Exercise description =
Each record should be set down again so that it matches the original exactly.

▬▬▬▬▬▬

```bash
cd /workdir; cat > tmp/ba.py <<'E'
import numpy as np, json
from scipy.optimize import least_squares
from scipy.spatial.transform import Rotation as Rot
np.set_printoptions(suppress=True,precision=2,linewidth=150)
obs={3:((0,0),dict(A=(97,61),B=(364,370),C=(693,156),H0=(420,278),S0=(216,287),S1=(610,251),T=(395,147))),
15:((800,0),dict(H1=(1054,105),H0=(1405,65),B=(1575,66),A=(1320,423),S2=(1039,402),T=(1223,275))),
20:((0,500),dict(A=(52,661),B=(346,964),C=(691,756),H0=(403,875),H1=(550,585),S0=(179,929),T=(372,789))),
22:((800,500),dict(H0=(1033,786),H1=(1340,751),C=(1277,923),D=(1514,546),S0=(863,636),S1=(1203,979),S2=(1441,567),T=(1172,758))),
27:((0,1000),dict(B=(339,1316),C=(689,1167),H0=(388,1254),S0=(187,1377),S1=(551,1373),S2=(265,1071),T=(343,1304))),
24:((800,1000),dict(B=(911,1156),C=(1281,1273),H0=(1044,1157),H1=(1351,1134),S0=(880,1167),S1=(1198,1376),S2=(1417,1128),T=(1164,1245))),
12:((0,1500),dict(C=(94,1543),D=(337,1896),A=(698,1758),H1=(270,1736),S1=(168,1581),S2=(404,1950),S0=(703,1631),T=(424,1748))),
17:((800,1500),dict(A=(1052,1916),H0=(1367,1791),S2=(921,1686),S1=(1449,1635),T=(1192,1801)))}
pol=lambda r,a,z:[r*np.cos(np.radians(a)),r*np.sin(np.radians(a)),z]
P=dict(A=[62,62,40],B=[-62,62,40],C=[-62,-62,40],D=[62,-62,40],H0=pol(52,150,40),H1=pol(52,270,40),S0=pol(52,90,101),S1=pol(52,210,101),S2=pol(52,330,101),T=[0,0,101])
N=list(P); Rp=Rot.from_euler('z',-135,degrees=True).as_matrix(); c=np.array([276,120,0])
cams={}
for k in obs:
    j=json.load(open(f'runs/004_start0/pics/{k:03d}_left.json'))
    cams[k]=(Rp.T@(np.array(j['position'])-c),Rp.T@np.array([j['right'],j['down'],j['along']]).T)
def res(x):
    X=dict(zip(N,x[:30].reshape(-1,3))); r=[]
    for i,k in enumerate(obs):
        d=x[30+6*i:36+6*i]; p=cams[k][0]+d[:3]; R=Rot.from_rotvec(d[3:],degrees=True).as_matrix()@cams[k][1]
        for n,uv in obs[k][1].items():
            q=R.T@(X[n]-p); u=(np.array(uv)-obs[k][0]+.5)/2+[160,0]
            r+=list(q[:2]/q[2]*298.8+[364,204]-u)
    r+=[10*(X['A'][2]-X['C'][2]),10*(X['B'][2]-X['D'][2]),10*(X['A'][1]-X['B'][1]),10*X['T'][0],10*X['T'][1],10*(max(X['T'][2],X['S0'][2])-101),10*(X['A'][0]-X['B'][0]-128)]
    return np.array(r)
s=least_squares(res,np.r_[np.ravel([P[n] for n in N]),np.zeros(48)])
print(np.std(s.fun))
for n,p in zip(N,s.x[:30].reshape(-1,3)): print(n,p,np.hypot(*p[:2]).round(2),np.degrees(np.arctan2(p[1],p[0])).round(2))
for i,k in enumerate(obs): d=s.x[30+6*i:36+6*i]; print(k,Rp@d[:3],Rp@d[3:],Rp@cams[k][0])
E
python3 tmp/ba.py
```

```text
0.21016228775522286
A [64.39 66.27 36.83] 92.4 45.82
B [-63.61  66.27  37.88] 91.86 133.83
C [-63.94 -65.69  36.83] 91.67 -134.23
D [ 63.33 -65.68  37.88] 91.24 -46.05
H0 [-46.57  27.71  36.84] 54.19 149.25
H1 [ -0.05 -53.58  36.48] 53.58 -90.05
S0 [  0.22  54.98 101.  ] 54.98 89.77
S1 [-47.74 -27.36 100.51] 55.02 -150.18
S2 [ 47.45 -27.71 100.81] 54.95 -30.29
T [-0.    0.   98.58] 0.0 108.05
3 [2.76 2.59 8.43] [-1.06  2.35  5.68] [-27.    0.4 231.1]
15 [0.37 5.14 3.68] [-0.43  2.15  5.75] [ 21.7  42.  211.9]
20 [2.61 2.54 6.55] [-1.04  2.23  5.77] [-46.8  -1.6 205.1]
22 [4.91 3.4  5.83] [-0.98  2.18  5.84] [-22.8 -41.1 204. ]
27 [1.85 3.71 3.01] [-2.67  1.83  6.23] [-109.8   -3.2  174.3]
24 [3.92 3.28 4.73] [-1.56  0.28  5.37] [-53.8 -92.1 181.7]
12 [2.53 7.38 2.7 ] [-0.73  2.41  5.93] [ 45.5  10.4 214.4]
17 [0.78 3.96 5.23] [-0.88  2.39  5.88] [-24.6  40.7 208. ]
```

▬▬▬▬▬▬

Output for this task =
```bash
cd /workdir; cat > tmp/ba.py <<'E'
import numpy as np, json
from scipy.optimize import least_squares
from scipy.spatial.transform import Rotation as Rot
np.set_printoptions(suppress=True,precision=2,linewidth=150)
obs={3:((0,0),dict(A=(97,61),B=(364,370),C=(693,156),H0=(420,278),S0=(216,287),S1=(610,251),T=(395,147))),
15:((800,0),dict(H1=(1054,105),H0=(1405,65),B=(1575,66),A=(1320,423),S2=(1039,402),T=(1223,275))),
20:((0,500),dict(A=(52,661),B=(346,964),C=(691,756),H0=(403,875),H1=(550,585),S0=(179,929),T=(372,789))),
22:((800,500),dict(H0=(1033,786),H1=(1340,751),C=(1277,923),D=(1514,546),S0=(863,636),S1=(1203,979),S2=(1441,567),T=(1172,758))),
27:((0,1000),dict(B=(339,1316),C=(689,1167),H0=(388,1254),S0=(187,1377),S1=(551,1373),S2=(265,1071),T=(343,1304))),
24:((800,1000),dict(B=(911,1156),C=(1281,1273),H0=(1044,1157),H1=(1351,1134),S0=(880,1167),S1=(1198,1376),S2=(1417,1128),T=(1164,1245))),
12:((0,1500),dict(C=(94,1543),D=(337,1896),A=(698,1758),H1=(270,1736),S1=(168,1581),S2=(404,1950),S0=(703,1631),T=(424,1748))),
17:((800,1500),dict(A=(1052,1916),H0=(1367,1791),S2=(921,1686),S1=(1449,1635),T=(1192,1801)))}
pol=lambda r,a,z:[r*np.cos(np.radians(a)),r*np.sin(np.radians(a)),z]
P=dict(A=[62,62,40],B=[-62,62,40],C=[-62,-62,40],D=[62,-62,40],H0=pol(52,150,40),H1=pol(52,270,40),S0=pol(52,90,101),S1=pol(52,210,101),S2=pol(52,330,101),T=[0,0,101])
N=list(P); Rp=Rot.from_euler('z',-135,degrees=True).as_matrix(); c=np.array([276,120,0])
cams={}
for k in obs:
    j=json.load(open(f'runs/004_start0/pics/{k:03d}_left.json'))
    cams[k]=(Rp.T@(np.array(j['position'])-c),Rp.T@np.array([j['right'],j['down'],j['along']]).T)
def res(x):
    X=dict(zip(N,x[:30].reshape(-1,3))); r=[]
    for i,k in enumerate(obs):
        d=x[30+6*i:36+6*i]; p=cams[k][0]+d[:3]; R=Rot.from_rotvec(d[3:],degrees=True).as_matrix()@cams[k][1]
        for n,uv in obs[k][1].items():
            q=R.T@(X[n]-p); u=(np.array(uv)-obs[k][0]+.5)/2+[160,0]
            r+=list(q[:2]/q[2]*298.8+[364,204]-u)
    r+=[10*(X['A'][2]-X['C'][2]),10*(X['B'][2]-X['D'][2]),10*(X['A'][1]-X['B'][1]),10*X['T'][0],10*X['T'][1],10*(max(X['T'][2],X['S0'][2])-101),10*(X['A'][0]-X['B'][0]-128)]
    return np.array(r)
s=least_squares(res,np.r_[np.ravel([P[n] for n in N]),np.zeros(48)])
print(np.std(s.fun))
for n,p in zip(N,s.x[:30].reshape(-1,3)): print(n,p,np.hypot(*p[:2]).round(2),np.degrees(np.arctan2(p[1],p[0])).round(2))
for i,k in enumerate(obs): d=s.x[30+6*i:36+6*i]; print(k,Rp@d[:3],Rp@d[3:],Rp@cams[k][0])
E
python3 tmp/ba.py
```

```text
0.21016228775522286
A [64.39 66.27 36.83] 92.4 45.82
B [-63.61  66.27  37.88] 91.86 133.83
C [-63.94 -65.69  36.83] 91.67 -134.23
D [ 63.33 -65.68  37.88] 91.24 -46.05
H0 [-46.57  27.71  36.84] 54.19 149.25
H1 [ -0.05 -53.58  36.48] 53.58 -90.05
S0 [  0.22  54.98 101.  ] 54.98 89.77
S1 [-47.74 -27.36 100.51] 55.02 -150.18
S2 [ 47.45 -27.71 100.81] 54.95 -30.29
T [-0.    0.   98.58] 0.0 108.05
3 [2.76 2.59 8.43] [-1.06  2.35  5.68] [-27.    0.4 231.1]
15 [0.37 5.14 3.68] [-0.43  2.15  5.75] [ 21.7  42.  211.9]
20 [2.61 2.54 6.55] [-1.04  2.23  5.77] [-46.8  -1.6 205.1]
22 [4.91 3.4  5.83] [-0.98  2.18  5.84] [-22.8 -41.1 204. ]
27 [1.85 3.71 3.01] [-2.67  1.83  6.23] [-109.8   -3.2  174.3]
24 [3.92 3.28 4.73] [-1.56  0.28  5.37] [-53.8 -92.1 181.7]
12 [2.53 7.38 2.7 ] [-0.73  2.41  5.93] [ 45.5  10.4 214.4]
17 [0.78 3.96 5.23] [-0.88  2.39  5.88] [-24.6  40.7 208. ]
```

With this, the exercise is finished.